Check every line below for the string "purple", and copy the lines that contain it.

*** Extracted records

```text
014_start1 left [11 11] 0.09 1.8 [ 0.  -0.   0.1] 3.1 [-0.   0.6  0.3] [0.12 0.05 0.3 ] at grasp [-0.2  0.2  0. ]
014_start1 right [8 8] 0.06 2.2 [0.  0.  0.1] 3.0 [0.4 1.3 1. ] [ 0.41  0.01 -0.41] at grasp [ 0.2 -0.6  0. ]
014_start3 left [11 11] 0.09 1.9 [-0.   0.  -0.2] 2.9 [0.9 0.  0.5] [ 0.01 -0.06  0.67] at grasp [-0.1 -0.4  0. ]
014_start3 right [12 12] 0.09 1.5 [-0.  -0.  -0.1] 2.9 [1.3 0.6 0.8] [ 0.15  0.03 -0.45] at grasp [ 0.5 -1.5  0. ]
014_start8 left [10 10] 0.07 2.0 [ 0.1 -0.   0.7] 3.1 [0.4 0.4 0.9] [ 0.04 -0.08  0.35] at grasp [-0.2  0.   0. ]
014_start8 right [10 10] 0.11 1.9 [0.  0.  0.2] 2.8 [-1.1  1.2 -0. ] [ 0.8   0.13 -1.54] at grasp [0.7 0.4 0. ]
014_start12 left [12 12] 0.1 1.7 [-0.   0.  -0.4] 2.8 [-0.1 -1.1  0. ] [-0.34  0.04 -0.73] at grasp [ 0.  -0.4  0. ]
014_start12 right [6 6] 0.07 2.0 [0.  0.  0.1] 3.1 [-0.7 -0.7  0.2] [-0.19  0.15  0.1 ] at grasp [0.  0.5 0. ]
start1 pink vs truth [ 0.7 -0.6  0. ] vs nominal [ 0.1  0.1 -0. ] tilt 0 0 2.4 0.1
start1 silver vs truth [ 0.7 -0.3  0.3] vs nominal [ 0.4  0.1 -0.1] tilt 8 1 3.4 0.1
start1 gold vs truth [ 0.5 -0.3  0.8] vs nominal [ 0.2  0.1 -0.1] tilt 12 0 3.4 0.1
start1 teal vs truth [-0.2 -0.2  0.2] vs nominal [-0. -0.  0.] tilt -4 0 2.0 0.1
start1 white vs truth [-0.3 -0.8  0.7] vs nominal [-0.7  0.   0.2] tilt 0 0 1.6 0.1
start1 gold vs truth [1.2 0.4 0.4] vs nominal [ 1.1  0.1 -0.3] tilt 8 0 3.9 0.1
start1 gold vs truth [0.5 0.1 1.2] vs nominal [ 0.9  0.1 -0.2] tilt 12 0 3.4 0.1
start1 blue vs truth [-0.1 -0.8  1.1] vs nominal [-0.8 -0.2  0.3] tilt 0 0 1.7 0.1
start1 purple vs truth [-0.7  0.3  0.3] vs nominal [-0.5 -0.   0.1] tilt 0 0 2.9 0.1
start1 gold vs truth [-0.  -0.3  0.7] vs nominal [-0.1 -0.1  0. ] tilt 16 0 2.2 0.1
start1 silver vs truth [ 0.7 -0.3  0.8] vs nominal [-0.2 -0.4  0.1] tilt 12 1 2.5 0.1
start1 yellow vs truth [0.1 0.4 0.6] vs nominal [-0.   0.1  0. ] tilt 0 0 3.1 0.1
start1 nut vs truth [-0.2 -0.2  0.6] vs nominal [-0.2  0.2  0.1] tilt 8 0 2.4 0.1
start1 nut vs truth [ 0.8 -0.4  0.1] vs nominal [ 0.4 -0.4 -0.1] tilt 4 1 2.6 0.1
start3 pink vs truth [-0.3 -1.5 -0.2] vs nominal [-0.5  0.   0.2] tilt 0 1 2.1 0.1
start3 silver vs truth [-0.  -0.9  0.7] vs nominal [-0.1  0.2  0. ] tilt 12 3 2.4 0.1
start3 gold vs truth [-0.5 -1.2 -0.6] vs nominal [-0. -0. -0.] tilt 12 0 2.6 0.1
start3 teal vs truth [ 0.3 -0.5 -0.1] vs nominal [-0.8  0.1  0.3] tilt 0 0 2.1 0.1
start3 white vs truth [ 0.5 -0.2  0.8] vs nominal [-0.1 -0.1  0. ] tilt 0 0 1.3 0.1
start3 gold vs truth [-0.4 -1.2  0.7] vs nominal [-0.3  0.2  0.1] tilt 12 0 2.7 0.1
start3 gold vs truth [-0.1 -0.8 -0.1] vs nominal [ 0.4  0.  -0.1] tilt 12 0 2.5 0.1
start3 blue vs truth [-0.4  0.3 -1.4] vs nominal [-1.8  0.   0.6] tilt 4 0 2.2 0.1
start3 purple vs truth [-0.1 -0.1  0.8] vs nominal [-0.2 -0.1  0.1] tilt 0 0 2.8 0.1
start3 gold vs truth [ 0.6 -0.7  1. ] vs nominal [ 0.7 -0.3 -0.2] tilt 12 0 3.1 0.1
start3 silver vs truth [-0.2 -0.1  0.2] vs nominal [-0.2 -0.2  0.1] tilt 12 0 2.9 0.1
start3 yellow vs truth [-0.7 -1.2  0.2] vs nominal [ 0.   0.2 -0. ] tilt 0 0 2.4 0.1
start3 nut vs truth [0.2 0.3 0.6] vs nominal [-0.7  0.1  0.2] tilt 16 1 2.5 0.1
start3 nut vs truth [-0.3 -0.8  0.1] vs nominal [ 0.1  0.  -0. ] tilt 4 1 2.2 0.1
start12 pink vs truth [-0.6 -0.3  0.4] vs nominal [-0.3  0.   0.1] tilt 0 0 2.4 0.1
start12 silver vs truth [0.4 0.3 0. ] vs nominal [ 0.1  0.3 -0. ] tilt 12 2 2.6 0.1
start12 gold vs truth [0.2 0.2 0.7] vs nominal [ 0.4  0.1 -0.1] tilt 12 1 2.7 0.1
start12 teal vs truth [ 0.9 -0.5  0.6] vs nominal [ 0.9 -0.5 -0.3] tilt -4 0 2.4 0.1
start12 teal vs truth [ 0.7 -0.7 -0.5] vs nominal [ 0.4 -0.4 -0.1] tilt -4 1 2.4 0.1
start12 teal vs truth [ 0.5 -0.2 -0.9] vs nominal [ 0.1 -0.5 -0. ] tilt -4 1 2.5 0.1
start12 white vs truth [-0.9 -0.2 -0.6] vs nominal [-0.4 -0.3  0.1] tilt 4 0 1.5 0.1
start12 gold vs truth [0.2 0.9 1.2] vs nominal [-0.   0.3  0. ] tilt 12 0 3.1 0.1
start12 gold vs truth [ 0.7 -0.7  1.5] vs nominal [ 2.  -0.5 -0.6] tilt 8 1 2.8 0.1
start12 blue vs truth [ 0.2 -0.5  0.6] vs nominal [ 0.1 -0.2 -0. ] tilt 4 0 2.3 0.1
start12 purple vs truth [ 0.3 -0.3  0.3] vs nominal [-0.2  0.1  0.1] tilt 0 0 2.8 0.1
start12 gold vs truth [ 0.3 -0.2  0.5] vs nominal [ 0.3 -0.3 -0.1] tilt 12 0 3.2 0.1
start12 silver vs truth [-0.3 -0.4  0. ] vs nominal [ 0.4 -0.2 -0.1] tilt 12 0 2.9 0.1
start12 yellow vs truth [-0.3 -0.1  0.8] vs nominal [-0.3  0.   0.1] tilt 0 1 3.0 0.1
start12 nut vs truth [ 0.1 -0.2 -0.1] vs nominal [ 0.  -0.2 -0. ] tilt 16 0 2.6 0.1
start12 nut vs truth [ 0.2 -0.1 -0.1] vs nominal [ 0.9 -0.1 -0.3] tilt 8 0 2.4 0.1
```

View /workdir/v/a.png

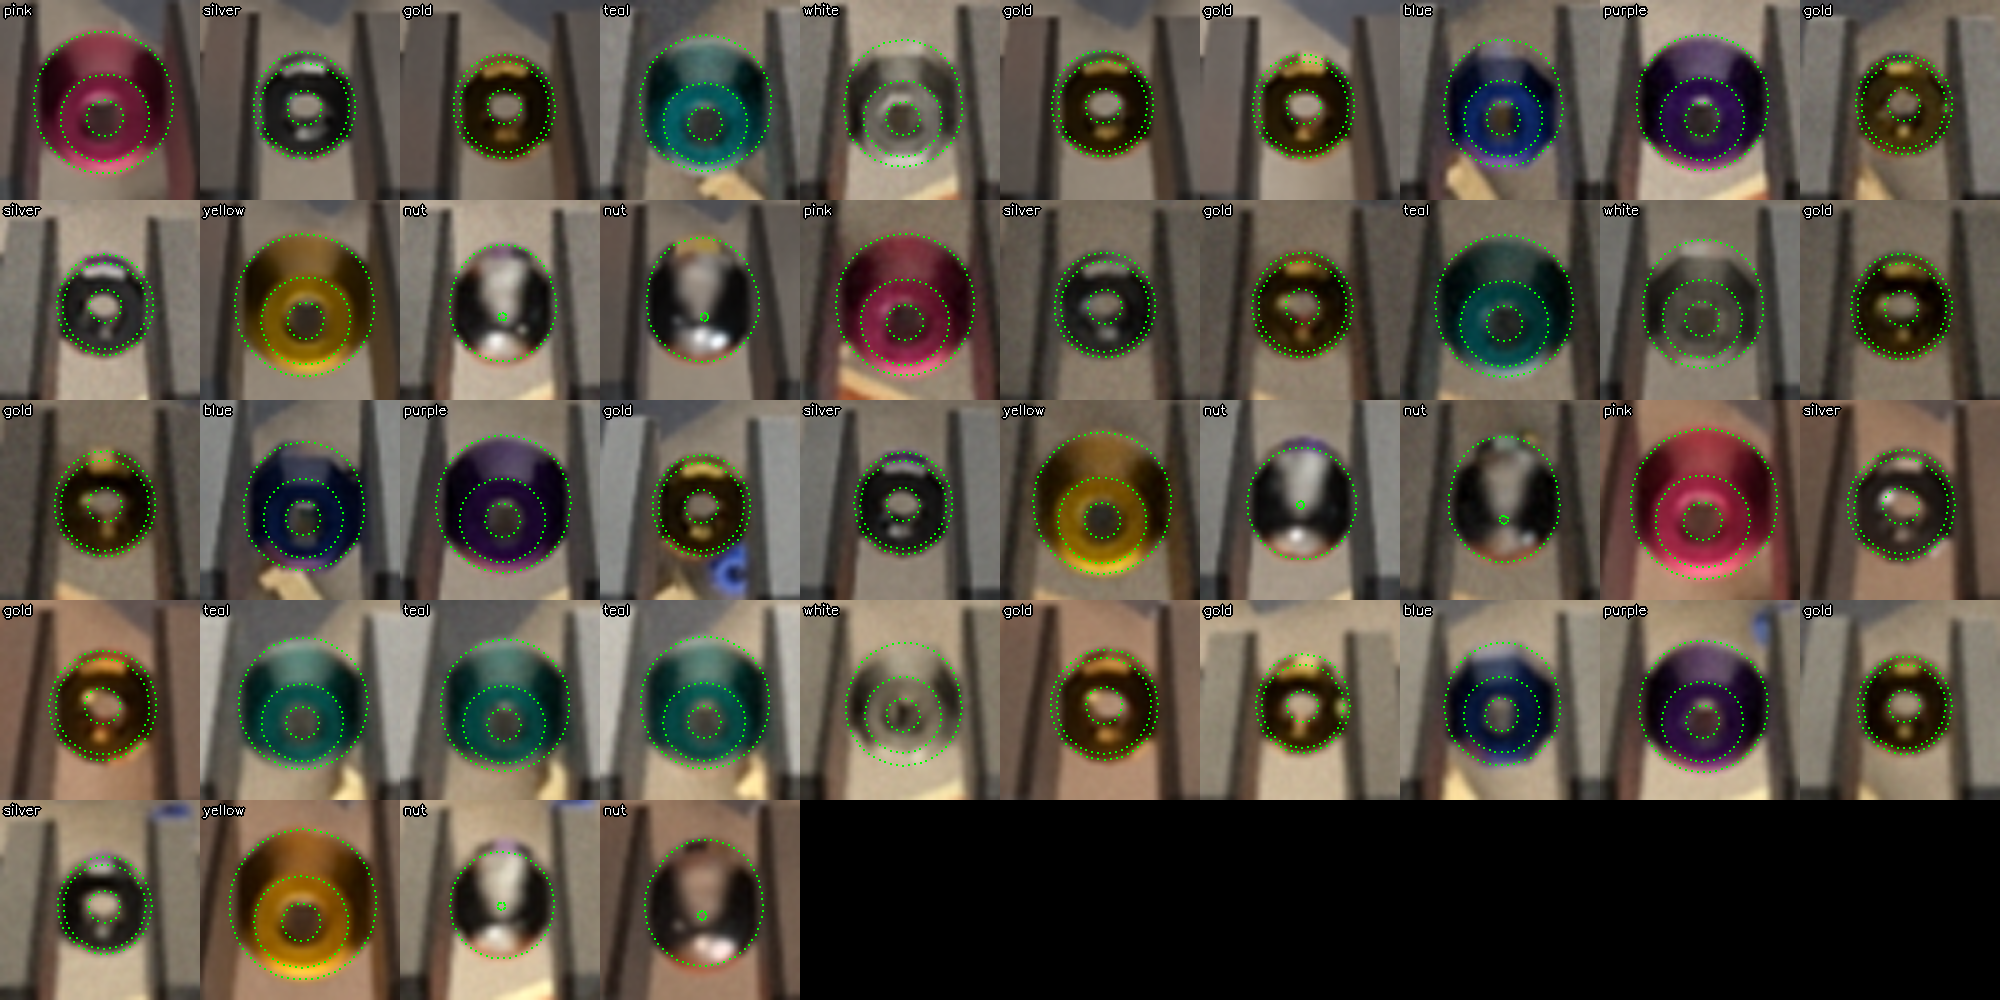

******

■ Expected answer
start1 purple vs truth [-0.7  0.3  0.3] vs nominal [-0.5 -0.   0.1] tilt 0 0 2.9 0.1
start3 purple vs truth [-0.1 -0.1  0.8] vs nominal [-0.2 -0.1  0.1] tilt 0 0 2.8 0.1
start12 purple vs truth [ 0.3 -0.3  0.3] vs nominal [-0.2  0.1  0.1] tilt 0 0 2.8 0.1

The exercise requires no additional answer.